Development of brain networks to support sleep

Sleep ontogenesis coincides with structural and functional brain development. Structural brain organization is an activity-dependent process where neuronal function shapes the growth, organization, and survival of brain structures.52 Therefore, neuronal interactions, or functional connections, evolve together with the growth of brain networks (Fig. 1). From the 24th week of gestational age (GA) to term-equivalent age of 40 weeks GA, the major events in neural network development are (1) growth of thalamocortical connections, (2) growth of long-range cortico-cortical connections, (3) growth of short cortico-cortical connections, and (4) pruning of connections based on initial endogenous, and then subsequent exogenous activity.53 Ascending thalamic afferents penetrate the subplate and deeper cortical layers at around 24–26 weeks GA,53,54 reaching their final destinations in cortical layer IV during the following month. The six cytoarchitectonic layers of the cortex continue to develop until about the 34th week of gestation, and long cortico-cortical connections, including interhemispheric callosal projections, are mostly established by 35 weeks GA.53

These major events in structural development are intimately linked to functional brain development.52 Endogenous activity, or spontaneously occurring brain activity, provides the temporal and spatial cues needed to link fibers from distant brain areas.55,56 For instance, during the primary organization of thalamocortical circuitry, spontaneous activity in the sensory organs, such as the retina or cochlea, provides input to sensory cortices. This activity-dependent, but experience-independent period differs from later experience-dependent fine-tuning of cortical networks, whereby sensory organ responses to environmental stimuli drive cortical activation.55

Very early cortical activity can be detected by electroencephalography (EEG), which measures spontaneously occurring electrical signals via scalp electrodes, even from the earliest viable preterm infants younger than 24 weeks GA.57 This early cortical activity is discontinuous (tracé discontinue), characterized by periods of relative quiescence interspersed with self-organizing, locally generated bursts (spontaneous activity transients, SATs).56,58 Early SATs are crucial for neuronal survival and for guiding the activity-dependent/experience-independent growth of brain networks, both in utero (endogenous activity) and ex utero (exogenous activity).56,58 In preterm infants around 30 weeks GA, brain-wide synchrony in bursting activity can be detected via EEG, before the emergence of cortico-cortical connections, suggesting that the occurrence of brain-wide bursts is orchestrated by deep subcortical structures.56 The growth of cortico-cortical connections54,59 is paralleled by the emergence of functional interhemispheric and intra-hemispheric synchronization, which increase rapidly from about the 30th to 35th week GA.60 However, the relative maturity or functional brain age61 can be affected by many events, including the process of birth itself62 and medical adversities.61,63

Development of sleep states

Sleep states in the human fetus are expressed as different behavioral states during the very earliest weeks of development,6,7,64 driven by activity from deeper brain structures.35 Over time, vigilance states become behaviorally and on EEG more distinct (Table 1).

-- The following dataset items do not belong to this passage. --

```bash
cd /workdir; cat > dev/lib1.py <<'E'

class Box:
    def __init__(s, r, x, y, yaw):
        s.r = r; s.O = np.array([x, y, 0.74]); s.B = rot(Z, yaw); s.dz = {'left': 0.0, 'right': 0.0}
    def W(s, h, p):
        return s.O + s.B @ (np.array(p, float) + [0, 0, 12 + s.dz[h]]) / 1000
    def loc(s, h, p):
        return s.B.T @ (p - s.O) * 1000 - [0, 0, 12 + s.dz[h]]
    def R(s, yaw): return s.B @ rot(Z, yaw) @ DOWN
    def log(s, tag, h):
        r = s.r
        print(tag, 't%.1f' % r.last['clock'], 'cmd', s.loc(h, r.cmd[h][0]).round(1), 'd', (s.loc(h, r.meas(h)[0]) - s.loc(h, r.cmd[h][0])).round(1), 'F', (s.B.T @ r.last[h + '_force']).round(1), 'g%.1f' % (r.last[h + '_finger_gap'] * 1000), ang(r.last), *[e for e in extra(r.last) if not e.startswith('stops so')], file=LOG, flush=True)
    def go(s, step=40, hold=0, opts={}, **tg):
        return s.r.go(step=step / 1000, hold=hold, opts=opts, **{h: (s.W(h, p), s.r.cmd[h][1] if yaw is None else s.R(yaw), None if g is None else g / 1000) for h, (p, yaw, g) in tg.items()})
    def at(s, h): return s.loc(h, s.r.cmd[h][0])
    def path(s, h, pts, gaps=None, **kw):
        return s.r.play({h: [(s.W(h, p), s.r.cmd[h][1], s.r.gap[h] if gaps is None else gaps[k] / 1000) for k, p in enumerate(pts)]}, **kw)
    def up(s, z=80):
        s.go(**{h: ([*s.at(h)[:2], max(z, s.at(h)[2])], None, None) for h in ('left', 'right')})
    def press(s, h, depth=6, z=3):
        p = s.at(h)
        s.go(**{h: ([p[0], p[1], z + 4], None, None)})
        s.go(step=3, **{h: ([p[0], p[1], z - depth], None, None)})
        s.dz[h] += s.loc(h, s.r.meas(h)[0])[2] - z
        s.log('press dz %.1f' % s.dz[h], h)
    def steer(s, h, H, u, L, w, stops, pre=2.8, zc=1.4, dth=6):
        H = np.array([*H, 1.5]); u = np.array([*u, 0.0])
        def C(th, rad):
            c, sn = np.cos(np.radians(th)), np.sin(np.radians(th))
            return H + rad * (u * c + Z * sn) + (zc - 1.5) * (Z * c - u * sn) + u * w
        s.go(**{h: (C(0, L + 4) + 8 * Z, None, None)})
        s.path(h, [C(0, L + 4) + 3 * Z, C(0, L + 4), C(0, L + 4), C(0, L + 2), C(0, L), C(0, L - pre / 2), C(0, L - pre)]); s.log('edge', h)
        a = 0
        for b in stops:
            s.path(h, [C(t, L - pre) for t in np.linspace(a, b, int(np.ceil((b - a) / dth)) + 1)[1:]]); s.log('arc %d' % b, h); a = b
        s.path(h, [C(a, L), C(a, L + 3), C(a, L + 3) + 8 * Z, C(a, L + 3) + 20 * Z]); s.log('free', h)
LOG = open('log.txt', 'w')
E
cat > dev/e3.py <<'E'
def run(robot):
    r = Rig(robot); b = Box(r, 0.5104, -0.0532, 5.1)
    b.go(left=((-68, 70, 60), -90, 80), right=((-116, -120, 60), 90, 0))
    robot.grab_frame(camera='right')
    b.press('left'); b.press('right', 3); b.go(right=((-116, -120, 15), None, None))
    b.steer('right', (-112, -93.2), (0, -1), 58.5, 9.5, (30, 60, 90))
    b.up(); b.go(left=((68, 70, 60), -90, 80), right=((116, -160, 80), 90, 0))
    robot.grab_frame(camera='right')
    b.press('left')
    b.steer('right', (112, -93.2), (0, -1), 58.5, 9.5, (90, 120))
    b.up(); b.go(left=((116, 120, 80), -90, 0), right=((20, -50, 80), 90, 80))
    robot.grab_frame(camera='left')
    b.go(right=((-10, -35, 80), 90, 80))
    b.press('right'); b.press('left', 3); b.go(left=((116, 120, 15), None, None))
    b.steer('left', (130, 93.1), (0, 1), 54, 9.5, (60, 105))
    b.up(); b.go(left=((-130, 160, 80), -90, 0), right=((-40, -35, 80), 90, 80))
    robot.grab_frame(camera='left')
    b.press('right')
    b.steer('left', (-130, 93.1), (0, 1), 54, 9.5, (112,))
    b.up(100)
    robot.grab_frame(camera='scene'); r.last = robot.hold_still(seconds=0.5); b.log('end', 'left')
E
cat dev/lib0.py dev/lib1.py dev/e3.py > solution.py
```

From the 30th week GA, following the growth of long-range brain connections, EEG activity patterns begin to fluctuate more clearly between sleep states in the preterm infant (Fig. 2).57,65

Table 1 Comparative timeline of sleep, structural brain, and functional brain development.
Fig. 2: The parallel development of sleep, functional networks, and structural networks in the developing brain.
figure 2

Each row provides approximate time points of major markers in sleep, structural, and functional development. These three processes develop concurrently and interdependently, such that impairments in any one of these processes may potentially affect the development of the other two.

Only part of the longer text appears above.